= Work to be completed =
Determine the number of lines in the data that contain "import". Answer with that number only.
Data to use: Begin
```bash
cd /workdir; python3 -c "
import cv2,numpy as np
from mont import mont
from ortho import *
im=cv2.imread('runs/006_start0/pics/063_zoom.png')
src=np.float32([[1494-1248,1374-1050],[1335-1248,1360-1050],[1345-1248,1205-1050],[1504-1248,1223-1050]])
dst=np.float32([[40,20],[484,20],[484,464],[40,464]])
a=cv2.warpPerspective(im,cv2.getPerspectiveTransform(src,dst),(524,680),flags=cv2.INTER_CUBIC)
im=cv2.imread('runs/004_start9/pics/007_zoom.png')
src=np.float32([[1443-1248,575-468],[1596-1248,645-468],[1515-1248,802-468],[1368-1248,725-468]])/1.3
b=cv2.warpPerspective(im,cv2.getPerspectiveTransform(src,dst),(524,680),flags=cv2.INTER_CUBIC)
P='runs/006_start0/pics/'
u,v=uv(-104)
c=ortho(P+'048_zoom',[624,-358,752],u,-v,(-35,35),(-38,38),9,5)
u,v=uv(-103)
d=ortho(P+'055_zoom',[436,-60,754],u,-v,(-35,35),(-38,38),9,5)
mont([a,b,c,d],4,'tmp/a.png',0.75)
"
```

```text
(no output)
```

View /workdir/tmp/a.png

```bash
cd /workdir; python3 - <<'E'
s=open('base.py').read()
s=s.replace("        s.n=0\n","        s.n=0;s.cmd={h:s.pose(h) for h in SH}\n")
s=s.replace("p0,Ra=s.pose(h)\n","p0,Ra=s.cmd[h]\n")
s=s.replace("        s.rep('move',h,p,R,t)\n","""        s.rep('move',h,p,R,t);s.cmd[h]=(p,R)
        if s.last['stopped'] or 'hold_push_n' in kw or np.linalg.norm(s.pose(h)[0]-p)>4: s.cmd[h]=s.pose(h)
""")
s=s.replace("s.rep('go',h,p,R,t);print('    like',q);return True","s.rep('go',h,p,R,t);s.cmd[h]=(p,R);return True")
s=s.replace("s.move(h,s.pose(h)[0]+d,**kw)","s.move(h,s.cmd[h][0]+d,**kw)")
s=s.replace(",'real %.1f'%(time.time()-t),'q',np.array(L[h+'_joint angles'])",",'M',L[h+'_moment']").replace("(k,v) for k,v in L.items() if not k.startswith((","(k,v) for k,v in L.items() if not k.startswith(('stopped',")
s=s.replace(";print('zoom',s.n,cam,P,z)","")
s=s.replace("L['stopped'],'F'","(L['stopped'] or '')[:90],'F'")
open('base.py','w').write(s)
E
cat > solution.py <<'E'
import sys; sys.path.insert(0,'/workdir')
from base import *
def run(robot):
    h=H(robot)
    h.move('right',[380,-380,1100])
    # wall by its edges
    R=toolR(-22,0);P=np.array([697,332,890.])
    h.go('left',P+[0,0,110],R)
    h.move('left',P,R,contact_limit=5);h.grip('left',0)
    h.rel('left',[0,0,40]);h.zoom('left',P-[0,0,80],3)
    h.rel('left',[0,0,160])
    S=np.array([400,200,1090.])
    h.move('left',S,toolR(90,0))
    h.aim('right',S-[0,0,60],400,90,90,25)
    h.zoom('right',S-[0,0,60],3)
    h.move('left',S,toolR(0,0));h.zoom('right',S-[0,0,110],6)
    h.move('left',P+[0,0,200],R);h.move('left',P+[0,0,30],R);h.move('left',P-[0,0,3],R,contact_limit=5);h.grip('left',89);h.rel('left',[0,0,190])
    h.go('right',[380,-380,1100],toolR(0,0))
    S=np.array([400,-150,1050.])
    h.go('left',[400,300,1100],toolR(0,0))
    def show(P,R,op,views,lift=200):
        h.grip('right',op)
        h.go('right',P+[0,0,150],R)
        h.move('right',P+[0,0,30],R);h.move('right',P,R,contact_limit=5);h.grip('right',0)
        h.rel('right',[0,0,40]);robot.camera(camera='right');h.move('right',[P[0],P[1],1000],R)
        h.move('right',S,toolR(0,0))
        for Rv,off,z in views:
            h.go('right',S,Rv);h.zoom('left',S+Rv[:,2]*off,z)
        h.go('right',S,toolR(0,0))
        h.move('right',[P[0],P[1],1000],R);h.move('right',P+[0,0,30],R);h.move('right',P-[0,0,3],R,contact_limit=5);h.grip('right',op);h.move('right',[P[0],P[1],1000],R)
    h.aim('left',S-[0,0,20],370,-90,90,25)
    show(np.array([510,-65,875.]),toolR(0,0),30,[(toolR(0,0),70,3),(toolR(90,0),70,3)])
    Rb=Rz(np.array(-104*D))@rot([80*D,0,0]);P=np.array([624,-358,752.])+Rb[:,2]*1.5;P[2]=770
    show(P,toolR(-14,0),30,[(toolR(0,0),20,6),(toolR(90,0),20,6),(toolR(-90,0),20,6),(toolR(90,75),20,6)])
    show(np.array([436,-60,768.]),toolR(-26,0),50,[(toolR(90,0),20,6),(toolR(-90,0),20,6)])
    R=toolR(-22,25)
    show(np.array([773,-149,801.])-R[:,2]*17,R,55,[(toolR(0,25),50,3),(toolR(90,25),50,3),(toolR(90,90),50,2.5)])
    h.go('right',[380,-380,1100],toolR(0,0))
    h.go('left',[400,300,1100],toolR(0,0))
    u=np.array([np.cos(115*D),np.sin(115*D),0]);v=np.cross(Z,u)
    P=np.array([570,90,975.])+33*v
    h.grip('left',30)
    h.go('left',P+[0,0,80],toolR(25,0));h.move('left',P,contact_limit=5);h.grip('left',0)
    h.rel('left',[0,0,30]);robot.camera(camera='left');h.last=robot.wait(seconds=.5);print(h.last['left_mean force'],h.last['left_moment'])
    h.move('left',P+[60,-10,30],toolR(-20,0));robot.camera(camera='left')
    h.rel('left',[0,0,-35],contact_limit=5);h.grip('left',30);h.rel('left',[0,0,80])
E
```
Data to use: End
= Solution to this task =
5